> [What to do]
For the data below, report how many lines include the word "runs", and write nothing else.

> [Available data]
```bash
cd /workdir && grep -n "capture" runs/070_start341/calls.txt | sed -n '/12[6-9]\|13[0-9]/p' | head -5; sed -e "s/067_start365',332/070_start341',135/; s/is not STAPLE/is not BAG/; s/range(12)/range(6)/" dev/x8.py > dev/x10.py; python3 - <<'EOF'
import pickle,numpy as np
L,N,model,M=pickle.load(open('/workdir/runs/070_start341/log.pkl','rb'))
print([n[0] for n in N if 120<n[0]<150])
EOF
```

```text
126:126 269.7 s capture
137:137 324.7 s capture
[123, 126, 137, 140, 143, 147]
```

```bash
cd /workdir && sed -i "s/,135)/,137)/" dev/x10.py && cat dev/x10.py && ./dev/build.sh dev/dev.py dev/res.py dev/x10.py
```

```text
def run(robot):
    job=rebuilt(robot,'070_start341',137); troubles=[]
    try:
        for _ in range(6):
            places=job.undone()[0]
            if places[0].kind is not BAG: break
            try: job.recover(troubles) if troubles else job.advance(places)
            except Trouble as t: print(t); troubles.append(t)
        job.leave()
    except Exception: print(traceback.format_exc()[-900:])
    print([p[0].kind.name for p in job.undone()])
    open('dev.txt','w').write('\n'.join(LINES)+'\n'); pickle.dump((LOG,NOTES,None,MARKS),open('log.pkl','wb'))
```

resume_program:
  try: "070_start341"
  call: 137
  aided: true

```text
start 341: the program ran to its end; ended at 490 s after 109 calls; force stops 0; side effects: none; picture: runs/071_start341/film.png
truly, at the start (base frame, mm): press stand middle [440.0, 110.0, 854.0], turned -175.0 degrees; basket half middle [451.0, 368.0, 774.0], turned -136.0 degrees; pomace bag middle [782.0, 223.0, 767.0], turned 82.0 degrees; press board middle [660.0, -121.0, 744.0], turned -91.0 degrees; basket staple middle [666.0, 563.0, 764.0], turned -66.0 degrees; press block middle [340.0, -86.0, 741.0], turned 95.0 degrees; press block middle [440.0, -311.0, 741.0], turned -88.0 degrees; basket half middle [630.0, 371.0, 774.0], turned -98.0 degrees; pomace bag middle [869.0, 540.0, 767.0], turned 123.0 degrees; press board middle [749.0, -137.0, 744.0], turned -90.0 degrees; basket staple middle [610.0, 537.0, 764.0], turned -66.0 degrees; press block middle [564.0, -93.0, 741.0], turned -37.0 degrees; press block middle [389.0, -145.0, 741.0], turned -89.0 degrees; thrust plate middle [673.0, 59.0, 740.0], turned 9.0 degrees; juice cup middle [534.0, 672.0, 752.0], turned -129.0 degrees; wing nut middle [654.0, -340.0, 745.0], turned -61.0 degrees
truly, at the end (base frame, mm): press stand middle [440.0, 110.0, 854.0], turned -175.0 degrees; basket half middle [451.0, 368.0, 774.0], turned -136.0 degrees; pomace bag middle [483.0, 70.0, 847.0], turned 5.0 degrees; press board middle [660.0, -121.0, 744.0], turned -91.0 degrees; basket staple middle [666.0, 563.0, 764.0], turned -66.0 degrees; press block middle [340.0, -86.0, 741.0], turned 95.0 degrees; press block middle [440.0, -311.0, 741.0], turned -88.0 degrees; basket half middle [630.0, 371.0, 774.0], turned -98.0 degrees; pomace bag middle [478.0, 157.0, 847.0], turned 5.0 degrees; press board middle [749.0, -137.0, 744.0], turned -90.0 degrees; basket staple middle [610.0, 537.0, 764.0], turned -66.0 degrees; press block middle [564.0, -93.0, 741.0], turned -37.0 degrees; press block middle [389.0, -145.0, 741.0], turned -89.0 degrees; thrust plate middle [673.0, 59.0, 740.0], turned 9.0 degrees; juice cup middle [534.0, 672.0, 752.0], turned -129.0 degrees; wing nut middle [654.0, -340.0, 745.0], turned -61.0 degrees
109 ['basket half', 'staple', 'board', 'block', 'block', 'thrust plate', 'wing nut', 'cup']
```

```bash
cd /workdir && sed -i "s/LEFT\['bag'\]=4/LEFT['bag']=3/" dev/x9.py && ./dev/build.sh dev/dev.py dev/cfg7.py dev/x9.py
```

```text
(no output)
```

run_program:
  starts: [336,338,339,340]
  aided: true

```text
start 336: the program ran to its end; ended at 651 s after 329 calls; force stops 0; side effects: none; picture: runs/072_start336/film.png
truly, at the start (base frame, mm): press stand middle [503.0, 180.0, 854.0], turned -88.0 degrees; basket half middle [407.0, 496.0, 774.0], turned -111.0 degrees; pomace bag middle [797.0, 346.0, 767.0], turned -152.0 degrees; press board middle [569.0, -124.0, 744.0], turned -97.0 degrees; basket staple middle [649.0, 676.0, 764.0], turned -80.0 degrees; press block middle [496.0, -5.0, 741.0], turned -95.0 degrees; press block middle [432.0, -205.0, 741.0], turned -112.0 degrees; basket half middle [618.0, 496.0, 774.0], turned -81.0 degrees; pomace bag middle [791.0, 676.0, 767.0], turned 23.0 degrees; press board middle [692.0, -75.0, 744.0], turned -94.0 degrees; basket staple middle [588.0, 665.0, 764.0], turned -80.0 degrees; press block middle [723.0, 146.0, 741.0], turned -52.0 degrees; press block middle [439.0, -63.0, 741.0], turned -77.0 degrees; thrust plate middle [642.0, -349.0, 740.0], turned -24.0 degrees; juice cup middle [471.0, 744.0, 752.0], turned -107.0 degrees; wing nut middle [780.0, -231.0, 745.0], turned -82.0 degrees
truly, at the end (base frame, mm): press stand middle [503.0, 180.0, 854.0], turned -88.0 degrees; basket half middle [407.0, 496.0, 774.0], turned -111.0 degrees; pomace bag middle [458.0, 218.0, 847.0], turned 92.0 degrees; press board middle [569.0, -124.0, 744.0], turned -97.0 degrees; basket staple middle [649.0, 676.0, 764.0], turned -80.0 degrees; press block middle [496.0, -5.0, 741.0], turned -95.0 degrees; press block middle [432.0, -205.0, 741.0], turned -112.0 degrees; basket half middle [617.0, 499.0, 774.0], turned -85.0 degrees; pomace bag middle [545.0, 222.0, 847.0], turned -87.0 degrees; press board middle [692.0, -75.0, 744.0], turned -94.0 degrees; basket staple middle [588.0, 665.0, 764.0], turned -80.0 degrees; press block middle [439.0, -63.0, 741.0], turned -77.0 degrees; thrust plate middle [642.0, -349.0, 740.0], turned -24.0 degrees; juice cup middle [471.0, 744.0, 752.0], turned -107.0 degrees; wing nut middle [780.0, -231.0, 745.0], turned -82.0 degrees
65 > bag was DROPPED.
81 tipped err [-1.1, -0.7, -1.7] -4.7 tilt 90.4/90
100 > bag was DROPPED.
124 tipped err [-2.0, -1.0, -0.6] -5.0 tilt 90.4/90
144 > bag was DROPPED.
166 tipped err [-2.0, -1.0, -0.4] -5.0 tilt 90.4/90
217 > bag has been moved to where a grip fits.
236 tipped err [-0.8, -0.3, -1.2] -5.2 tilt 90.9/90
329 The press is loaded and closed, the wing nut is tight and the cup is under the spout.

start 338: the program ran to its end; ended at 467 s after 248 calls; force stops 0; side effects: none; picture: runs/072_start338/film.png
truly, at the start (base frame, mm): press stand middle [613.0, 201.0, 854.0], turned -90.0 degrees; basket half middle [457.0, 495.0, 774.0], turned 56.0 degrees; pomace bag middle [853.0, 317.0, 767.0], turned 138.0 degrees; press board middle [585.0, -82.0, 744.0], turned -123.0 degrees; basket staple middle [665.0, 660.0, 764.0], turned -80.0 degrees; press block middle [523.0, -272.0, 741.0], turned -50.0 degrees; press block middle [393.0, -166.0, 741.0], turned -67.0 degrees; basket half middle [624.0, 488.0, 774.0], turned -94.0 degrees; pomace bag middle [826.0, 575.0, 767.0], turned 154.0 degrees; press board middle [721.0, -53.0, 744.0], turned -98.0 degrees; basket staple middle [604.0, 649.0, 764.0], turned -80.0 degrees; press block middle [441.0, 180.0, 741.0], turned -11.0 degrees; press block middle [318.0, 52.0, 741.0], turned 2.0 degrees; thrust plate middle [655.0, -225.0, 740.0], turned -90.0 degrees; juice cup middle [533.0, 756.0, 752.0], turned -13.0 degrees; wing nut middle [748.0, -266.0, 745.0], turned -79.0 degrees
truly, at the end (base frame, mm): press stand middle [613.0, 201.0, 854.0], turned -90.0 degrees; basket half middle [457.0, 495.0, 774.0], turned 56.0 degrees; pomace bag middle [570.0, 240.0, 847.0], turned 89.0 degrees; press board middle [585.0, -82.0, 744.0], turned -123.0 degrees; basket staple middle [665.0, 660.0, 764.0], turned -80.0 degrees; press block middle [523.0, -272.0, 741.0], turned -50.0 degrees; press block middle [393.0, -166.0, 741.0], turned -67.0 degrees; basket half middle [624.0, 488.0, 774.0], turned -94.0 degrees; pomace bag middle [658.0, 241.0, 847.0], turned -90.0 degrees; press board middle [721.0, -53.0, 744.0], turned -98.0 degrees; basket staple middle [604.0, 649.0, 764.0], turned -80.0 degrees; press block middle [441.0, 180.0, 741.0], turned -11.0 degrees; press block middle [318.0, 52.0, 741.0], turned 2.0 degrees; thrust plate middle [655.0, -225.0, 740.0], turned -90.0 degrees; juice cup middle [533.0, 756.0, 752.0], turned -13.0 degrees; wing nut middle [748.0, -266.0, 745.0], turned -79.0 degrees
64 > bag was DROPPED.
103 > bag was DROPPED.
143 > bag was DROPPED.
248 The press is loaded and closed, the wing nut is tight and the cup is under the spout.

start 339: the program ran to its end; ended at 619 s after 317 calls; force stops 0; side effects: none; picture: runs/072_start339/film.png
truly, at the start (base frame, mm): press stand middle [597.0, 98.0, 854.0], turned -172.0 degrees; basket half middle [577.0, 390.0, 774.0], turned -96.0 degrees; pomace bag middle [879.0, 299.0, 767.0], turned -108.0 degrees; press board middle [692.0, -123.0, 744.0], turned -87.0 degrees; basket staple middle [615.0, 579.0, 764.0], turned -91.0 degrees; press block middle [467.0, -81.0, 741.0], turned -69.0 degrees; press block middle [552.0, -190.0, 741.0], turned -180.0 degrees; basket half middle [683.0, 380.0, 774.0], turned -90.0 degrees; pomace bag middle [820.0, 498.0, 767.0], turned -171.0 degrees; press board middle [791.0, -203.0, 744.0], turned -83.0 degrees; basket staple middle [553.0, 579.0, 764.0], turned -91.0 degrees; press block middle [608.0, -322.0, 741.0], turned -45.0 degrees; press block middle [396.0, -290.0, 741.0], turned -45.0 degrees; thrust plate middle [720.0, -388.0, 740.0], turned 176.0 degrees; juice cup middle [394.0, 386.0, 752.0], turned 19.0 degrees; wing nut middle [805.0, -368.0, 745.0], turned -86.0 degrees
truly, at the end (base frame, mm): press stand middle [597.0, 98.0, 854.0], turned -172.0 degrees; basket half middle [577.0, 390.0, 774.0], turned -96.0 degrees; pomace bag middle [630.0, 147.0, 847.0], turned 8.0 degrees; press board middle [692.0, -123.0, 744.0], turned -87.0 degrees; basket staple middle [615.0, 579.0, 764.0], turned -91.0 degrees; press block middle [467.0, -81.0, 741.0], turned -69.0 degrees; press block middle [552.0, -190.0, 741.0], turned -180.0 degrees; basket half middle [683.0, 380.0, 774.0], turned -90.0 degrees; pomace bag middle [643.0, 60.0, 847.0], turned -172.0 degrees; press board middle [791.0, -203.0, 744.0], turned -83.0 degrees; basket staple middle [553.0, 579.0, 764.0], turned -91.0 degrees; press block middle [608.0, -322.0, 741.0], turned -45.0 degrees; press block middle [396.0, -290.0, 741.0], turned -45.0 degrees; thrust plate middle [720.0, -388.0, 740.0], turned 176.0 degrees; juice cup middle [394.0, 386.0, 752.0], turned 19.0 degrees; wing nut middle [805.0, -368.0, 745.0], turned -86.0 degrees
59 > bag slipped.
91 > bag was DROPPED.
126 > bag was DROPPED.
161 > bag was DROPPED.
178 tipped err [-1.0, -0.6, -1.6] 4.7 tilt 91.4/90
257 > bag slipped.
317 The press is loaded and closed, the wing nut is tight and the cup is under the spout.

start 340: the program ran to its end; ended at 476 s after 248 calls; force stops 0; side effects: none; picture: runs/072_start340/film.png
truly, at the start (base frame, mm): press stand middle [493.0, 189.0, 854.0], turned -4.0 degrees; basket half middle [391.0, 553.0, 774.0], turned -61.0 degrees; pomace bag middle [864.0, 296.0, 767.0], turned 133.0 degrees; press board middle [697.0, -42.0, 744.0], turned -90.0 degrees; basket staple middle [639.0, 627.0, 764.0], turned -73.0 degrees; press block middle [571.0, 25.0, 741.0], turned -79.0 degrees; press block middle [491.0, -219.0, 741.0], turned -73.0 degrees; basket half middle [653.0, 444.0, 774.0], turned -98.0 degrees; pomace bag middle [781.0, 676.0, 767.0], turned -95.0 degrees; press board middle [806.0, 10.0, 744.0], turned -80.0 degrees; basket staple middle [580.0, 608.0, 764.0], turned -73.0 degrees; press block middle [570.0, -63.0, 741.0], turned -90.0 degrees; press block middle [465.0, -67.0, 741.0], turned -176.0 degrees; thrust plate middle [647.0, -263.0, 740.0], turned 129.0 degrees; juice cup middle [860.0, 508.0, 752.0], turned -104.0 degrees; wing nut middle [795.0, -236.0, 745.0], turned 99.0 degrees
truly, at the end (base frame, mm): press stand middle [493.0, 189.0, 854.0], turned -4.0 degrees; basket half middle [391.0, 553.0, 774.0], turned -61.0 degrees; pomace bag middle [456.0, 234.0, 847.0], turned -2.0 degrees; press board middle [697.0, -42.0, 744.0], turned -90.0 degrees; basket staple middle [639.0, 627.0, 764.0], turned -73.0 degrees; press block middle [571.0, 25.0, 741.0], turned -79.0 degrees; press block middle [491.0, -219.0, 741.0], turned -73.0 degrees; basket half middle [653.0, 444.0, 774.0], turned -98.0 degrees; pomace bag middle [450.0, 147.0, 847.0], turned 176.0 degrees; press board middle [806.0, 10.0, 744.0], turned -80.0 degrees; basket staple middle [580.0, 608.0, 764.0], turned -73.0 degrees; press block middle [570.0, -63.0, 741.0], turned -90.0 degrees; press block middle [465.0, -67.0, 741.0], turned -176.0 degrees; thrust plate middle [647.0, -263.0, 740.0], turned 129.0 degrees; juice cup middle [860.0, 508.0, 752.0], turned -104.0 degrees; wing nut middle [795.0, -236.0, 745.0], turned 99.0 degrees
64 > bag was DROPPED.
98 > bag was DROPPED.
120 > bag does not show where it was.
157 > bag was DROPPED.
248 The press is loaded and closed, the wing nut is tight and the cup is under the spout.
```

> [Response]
7